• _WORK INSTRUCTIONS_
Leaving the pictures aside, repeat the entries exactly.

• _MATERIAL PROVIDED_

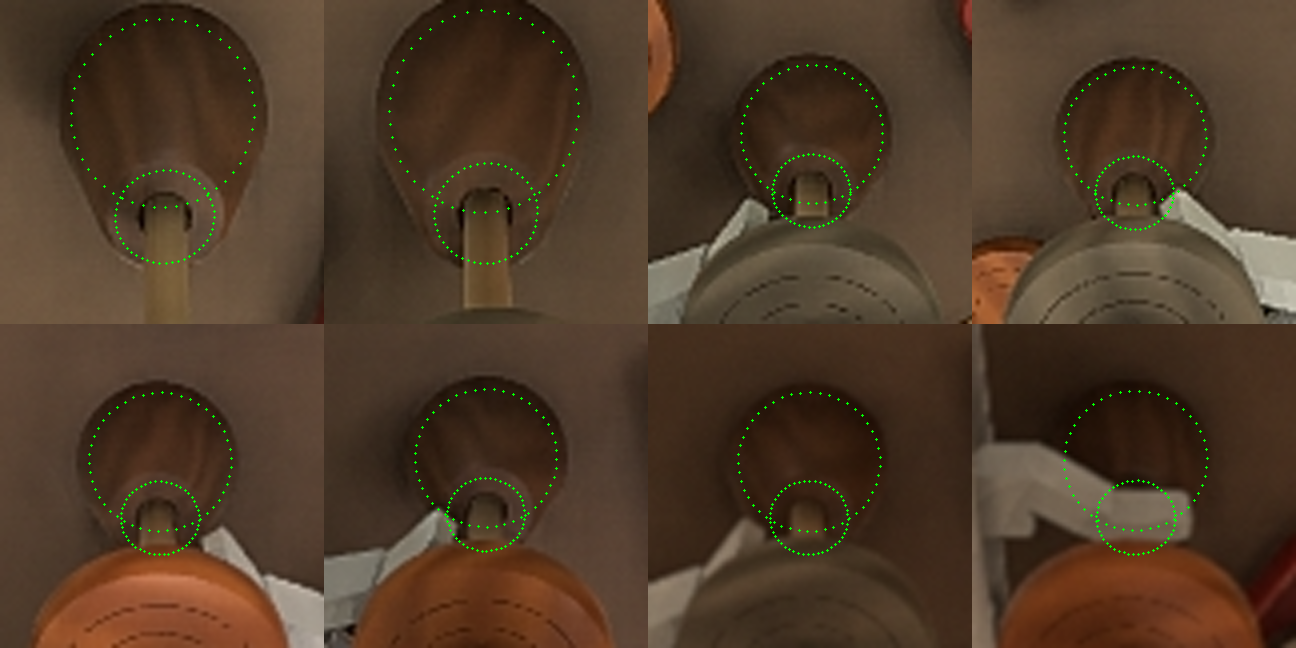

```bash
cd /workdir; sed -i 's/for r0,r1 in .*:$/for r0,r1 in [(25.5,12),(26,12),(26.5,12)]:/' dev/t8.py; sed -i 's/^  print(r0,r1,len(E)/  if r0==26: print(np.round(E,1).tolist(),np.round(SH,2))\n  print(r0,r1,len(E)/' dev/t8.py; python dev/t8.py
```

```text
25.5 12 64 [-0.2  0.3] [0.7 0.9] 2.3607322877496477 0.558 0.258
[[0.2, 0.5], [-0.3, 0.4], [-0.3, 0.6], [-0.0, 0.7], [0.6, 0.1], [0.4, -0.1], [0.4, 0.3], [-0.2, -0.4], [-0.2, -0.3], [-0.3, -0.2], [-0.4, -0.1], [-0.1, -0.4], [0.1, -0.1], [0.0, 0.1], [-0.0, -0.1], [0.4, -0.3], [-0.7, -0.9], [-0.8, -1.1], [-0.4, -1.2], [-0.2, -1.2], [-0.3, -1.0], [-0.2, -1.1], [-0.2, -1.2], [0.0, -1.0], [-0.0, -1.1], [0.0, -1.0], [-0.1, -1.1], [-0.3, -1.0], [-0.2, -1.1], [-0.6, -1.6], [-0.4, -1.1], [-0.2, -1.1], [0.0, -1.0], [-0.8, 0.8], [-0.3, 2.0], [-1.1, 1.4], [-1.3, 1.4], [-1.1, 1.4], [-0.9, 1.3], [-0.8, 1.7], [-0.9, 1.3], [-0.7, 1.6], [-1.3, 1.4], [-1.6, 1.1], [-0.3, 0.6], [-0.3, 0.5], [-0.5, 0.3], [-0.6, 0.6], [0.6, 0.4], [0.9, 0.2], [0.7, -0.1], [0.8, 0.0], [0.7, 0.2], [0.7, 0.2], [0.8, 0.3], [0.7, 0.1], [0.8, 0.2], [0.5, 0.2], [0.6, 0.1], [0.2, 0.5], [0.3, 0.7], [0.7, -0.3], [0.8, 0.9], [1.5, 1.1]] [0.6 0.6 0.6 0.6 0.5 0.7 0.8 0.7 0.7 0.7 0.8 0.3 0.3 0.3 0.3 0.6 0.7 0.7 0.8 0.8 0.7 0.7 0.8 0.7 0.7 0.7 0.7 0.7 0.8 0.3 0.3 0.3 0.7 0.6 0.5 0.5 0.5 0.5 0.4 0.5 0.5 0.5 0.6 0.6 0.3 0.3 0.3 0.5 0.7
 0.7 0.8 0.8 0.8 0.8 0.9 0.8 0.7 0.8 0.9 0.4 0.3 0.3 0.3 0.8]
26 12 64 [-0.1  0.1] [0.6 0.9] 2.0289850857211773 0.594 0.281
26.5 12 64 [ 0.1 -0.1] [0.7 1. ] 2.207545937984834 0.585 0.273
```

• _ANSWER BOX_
```bash
cd /workdir; sed -i 's/for r0,r1 in .*:$/for r0,r1 in [(25.5,12),(26,12),(26.5,12)]:/' dev/t8.py; sed -i 's/^  print(r0,r1,len(E)/  if r0==26: print(np.round(E,1).tolist(),np.round(SH,2))\n  print(r0,r1,len(E)/' dev/t8.py; python dev/t8.py
```

```text
25.5 12 64 [-0.2  0.3] [0.7 0.9] 2.3607322877496477 0.558 0.258
[[0.2, 0.5], [-0.3, 0.4], [-0.3, 0.6], [-0.0, 0.7], [0.6, 0.1], [0.4, -0.1], [0.4, 0.3], [-0.2, -0.4], [-0.2, -0.3], [-0.3, -0.2], [-0.4, -0.1], [-0.1, -0.4], [0.1, -0.1], [0.0, 0.1], [-0.0, -0.1], [0.4, -0.3], [-0.7, -0.9], [-0.8, -1.1], [-0.4, -1.2], [-0.2, -1.2], [-0.3, -1.0], [-0.2, -1.1], [-0.2, -1.2], [0.0, -1.0], [-0.0, -1.1], [0.0, -1.0], [-0.1, -1.1], [-0.3, -1.0], [-0.2, -1.1], [-0.6, -1.6], [-0.4, -1.1], [-0.2, -1.1], [0.0, -1.0], [-0.8, 0.8], [-0.3, 2.0], [-1.1, 1.4], [-1.3, 1.4], [-1.1, 1.4], [-0.9, 1.3], [-0.8, 1.7], [-0.9, 1.3], [-0.7, 1.6], [-1.3, 1.4], [-1.6, 1.1], [-0.3, 0.6], [-0.3, 0.5], [-0.5, 0.3], [-0.6, 0.6], [0.6, 0.4], [0.9, 0.2], [0.7, -0.1], [0.8, 0.0], [0.7, 0.2], [0.7, 0.2], [0.8, 0.3], [0.7, 0.1], [0.8, 0.2], [0.5, 0.2], [0.6, 0.1], [0.2, 0.5], [0.3, 0.7], [0.7, -0.3], [0.8, 0.9], [1.5, 1.1]] [0.6 0.6 0.6 0.6 0.5 0.7 0.8 0.7 0.7 0.7 0.8 0.3 0.3 0.3 0.3 0.6 0.7 0.7 0.8 0.8 0.7 0.7 0.8 0.7 0.7 0.7 0.7 0.7 0.8 0.3 0.3 0.3 0.7 0.6 0.5 0.5 0.5 0.5 0.4 0.5 0.5 0.5 0.6 0.6 0.3 0.3 0.3 0.5 0.7
 0.7 0.8 0.8 0.8 0.8 0.9 0.8 0.7 0.8 0.9 0.4 0.3 0.3 0.3 0.8]
26 12 64 [-0.1  0.1] [0.6 0.9] 2.0289850857211773 0.594 0.281
26.5 12 64 [ 0.1 -0.1] [0.7 1. ] 2.207545937984834 0.585 0.273
```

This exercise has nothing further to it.